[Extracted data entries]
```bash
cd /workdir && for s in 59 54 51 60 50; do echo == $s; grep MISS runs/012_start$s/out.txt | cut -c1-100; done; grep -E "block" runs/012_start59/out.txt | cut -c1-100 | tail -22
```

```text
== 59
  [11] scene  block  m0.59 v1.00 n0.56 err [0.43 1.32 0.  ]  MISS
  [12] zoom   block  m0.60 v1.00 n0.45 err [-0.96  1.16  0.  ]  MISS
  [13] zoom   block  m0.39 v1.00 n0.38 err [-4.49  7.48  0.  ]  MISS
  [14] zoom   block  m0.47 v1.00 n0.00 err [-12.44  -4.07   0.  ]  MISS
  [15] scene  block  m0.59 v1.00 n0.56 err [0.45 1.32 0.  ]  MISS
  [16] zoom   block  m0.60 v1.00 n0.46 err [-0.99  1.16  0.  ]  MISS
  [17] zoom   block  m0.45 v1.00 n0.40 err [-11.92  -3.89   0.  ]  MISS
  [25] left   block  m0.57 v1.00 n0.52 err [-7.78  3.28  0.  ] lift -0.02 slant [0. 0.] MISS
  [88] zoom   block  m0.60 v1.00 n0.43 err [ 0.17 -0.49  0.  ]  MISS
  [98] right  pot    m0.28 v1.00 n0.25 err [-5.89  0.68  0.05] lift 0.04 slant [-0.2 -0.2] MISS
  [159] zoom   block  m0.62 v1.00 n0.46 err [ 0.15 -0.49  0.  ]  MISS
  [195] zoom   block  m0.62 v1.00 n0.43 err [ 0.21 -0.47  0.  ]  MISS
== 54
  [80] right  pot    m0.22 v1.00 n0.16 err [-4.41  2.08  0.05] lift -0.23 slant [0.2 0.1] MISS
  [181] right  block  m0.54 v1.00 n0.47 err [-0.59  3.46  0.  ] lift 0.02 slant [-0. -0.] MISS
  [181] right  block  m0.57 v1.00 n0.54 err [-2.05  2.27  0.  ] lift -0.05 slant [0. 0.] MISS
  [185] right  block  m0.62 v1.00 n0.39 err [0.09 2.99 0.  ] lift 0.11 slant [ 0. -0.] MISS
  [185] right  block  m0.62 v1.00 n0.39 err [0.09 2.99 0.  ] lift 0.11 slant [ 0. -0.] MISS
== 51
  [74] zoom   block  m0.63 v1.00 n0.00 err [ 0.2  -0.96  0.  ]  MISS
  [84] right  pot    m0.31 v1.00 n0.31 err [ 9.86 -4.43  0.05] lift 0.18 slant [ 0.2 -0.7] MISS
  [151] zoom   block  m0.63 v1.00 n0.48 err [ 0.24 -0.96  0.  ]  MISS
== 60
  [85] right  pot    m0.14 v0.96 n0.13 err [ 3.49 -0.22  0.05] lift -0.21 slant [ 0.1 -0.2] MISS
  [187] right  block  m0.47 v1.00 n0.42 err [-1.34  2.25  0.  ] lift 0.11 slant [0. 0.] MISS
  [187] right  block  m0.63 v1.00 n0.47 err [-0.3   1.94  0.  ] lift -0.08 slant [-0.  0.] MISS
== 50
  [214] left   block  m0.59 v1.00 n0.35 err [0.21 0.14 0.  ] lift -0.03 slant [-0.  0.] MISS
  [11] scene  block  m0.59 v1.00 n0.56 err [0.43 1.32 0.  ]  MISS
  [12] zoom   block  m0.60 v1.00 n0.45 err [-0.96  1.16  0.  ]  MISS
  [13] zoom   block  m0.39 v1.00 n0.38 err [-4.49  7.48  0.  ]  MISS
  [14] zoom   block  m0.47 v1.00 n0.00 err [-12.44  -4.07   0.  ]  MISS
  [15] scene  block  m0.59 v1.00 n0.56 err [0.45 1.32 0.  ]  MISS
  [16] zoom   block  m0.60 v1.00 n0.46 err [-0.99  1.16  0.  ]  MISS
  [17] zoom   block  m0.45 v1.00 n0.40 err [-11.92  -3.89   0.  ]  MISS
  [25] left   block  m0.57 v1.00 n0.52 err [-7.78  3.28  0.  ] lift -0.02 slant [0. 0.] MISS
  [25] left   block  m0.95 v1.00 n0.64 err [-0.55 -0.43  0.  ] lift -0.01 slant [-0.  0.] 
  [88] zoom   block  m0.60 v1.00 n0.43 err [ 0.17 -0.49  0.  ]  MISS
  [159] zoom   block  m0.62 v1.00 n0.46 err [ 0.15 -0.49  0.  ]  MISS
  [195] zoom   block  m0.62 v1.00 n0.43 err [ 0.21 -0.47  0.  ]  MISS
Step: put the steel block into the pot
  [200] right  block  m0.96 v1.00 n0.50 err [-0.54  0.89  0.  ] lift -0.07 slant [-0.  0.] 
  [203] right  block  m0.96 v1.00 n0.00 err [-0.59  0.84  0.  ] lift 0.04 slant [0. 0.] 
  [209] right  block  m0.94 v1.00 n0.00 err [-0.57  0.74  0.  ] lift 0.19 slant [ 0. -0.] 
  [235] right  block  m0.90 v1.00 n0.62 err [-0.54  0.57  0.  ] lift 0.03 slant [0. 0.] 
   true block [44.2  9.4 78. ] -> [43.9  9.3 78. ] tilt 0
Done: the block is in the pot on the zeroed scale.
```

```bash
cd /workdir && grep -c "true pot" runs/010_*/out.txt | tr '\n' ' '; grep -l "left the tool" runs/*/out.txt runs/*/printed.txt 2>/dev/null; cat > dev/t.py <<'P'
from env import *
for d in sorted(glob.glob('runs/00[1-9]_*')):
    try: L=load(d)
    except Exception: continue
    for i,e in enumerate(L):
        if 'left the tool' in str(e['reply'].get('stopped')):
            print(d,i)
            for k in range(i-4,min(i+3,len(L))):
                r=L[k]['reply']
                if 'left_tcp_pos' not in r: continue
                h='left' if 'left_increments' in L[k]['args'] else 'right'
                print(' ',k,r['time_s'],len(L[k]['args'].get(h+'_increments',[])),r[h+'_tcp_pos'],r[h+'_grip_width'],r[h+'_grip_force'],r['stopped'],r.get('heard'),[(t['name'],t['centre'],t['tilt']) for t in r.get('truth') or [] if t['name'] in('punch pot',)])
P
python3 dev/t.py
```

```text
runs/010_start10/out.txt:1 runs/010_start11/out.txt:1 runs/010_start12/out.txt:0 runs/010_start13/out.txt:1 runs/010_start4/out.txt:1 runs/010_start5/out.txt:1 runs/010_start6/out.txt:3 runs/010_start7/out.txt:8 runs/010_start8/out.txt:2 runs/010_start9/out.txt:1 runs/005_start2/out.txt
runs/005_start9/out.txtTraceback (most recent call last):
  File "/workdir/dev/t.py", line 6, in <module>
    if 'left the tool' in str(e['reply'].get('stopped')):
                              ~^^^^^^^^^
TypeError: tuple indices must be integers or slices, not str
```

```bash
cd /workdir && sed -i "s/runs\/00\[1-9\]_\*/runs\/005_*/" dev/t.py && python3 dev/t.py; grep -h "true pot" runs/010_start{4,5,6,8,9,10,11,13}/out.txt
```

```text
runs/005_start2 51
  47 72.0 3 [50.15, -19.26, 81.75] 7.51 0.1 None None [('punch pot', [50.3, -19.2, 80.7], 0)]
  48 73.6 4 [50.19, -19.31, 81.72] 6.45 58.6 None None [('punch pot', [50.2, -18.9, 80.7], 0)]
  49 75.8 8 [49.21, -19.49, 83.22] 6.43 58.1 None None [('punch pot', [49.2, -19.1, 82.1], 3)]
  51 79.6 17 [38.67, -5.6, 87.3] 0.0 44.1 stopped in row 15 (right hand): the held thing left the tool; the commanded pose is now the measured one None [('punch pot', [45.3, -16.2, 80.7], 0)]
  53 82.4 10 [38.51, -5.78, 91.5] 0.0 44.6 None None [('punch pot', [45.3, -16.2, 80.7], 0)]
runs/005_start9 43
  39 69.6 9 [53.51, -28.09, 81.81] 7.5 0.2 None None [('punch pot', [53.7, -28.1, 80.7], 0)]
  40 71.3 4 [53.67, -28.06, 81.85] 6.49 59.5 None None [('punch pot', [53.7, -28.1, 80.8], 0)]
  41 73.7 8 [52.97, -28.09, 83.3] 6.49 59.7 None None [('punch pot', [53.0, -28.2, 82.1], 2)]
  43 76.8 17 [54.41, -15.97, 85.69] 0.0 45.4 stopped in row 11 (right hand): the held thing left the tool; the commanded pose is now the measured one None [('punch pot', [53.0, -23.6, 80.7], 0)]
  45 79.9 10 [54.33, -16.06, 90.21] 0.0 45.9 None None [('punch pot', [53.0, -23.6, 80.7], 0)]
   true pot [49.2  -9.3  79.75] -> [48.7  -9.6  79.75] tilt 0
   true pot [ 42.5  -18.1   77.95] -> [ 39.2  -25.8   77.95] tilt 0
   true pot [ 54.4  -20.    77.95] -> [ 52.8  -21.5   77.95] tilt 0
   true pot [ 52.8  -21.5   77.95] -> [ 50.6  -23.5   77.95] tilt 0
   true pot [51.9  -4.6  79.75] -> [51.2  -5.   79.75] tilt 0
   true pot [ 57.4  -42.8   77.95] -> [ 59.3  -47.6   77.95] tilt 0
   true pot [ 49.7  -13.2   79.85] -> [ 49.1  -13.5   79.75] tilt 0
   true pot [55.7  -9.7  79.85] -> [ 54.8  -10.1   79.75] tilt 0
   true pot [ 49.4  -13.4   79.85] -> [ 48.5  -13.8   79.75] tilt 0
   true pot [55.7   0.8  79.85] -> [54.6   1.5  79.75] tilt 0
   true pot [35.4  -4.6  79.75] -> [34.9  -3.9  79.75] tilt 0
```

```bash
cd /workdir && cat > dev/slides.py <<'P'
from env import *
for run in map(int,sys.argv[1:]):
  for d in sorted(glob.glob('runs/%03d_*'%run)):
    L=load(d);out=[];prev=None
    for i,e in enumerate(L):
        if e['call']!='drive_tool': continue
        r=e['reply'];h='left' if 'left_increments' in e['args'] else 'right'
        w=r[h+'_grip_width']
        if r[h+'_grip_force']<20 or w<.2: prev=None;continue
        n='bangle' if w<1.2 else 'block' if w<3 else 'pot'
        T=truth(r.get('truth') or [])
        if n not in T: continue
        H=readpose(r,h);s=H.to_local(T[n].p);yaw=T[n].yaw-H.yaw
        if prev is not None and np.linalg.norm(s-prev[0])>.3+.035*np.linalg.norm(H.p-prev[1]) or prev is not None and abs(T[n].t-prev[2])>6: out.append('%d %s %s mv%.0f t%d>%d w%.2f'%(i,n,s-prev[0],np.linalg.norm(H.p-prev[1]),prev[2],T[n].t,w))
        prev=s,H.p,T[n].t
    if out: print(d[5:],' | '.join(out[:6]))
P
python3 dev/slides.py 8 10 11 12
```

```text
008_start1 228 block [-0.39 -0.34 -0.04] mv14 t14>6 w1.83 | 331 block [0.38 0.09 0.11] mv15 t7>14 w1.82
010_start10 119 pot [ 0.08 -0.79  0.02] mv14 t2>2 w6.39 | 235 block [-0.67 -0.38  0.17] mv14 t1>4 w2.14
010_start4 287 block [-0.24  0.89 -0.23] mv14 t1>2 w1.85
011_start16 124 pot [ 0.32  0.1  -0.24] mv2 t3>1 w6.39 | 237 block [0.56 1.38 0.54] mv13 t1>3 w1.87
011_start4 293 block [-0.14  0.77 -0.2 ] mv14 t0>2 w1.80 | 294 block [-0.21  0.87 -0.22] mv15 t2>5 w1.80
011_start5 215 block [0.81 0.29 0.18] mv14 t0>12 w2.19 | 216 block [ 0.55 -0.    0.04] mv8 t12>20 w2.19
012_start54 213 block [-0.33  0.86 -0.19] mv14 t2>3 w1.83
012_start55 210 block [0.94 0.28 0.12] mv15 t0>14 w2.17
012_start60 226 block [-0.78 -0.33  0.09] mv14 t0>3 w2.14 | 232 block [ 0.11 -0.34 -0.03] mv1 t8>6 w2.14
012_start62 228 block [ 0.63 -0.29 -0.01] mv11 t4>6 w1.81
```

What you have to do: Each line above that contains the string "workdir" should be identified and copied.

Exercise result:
cd /workdir && for s in 59 54 51 60 50; do echo == $s; grep MISS runs/012_start$s/out.txt | cut -c1-100; done; grep -E "block" runs/012_start59/out.txt | cut -c1-100 | tail -22
cd /workdir && grep -c "true pot" runs/010_*/out.txt | tr '\n' ' '; grep -l "left the tool" runs/*/out.txt runs/*/printed.txt 2>/dev/null; cat > dev/t.py <<'P'
  File "/workdir/dev/t.py", line 6, in <module>
cd /workdir && sed -i "s/runs\/00\[1-9\]_\*/runs\/005_*/" dev/t.py && python3 dev/t.py; grep -h "true pot" runs/010_start{4,5,6,8,9,10,11,13}/out.txt
cd /workdir && cat > dev/slides.py <<'P'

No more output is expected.